If the scenario of an sudden absence of fossil fuels occurred, you would see me and my many ocean going sail boating associates living at many subtropical coastlines moving around with our large convoy of sailboats and living off fishing, smuggling, wholesome piracy and bartering.
Speaking of Miss Rand => you might find this fun => below is a pic of where I am right now commenting from on my iPhone. It is one of my favorite transient offices. It is a SB coffee shop in a Barnes and Noble Bookstore in San Jose CA.
http://i47.tinypic.com/fn5iz5.jpg
John

Vince Causey
February 7, 2013 11:44 am

That very outcome was the implied ending of the remake of The Day The Earth Stood Still (the Keanu Reeves version). Klatu spared the human inhabitants of Earth from death in a faustian bargain in which they were allowed to suffer to live in exchange for all forms of energy and power.
It was meant as a utopian vision, but only the insanely mad would see any kind of utopia in that hell.

Matt
February 7, 2013 11:44 am

“People with water wells would have to tear out electric pumps and install hand pumps or windmills to get water.”
Both the hand pumps and the windmills would have to be hand built from locally scrounged parts. Even just considering just people who have private wells today most wouldn’t have the skills to do this.
“Wood burning to stay warm during the winter becomes all the rage again. Smoke pollution returns to cities, especially in winter.”
With the transportation grid shut down, city dwellers wouldn’t have a chance of getting enough wood to survive the first winter in cities where the average winter temp is low enough to require heating. Even if they have access to wood, the average city home today has no means to burn wood for heat indoors without high risk of burring down the building.
By the point that the last drop of fossil fuel is gone every one who is still stuck living in a urban center in the northern half of CONUS will be dead before the next spring.
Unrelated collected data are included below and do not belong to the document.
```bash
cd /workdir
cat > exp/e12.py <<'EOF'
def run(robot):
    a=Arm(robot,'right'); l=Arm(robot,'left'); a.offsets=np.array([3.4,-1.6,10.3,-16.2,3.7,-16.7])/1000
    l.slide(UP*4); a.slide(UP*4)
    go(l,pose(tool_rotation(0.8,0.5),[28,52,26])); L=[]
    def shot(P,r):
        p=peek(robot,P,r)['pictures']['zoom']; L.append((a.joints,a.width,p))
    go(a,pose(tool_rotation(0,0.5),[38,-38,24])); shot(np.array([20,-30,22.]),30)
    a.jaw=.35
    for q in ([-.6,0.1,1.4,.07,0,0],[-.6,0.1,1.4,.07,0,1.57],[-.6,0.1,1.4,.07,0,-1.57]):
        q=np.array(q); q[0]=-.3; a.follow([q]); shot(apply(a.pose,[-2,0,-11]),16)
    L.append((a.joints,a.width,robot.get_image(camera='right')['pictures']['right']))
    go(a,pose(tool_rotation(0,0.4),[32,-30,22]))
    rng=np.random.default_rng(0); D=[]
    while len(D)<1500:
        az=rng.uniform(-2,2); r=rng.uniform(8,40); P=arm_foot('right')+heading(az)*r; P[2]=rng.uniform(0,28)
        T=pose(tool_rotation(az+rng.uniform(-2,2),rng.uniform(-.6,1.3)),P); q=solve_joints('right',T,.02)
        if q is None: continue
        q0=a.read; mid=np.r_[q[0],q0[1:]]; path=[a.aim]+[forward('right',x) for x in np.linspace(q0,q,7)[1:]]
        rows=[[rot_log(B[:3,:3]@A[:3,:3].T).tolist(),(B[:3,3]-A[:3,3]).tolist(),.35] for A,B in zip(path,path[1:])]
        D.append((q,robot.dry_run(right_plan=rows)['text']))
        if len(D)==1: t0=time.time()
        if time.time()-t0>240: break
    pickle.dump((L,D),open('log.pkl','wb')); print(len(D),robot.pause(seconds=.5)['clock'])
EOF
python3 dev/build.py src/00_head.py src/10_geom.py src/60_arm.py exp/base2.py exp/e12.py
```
Assuming they manage to survive in the face of starvation, dehydration and disease long enough to make it to the first winter they will have close to zero chance of surviving the winter.

MarkW
February 7, 2013 11:51 am

Anthony Watts says:
February 7, 2013 at 11:06 am

That would probably be http://www.bing.com. It’s a search engine site. They put background images on their front page, a different each day.

MarkW
February 7, 2013 11:53 am

“Styrofoam burns quite nicely since it is polystyrene with chemical formula is (C8H8)n”
Just make sure you do it in a well ventilated area.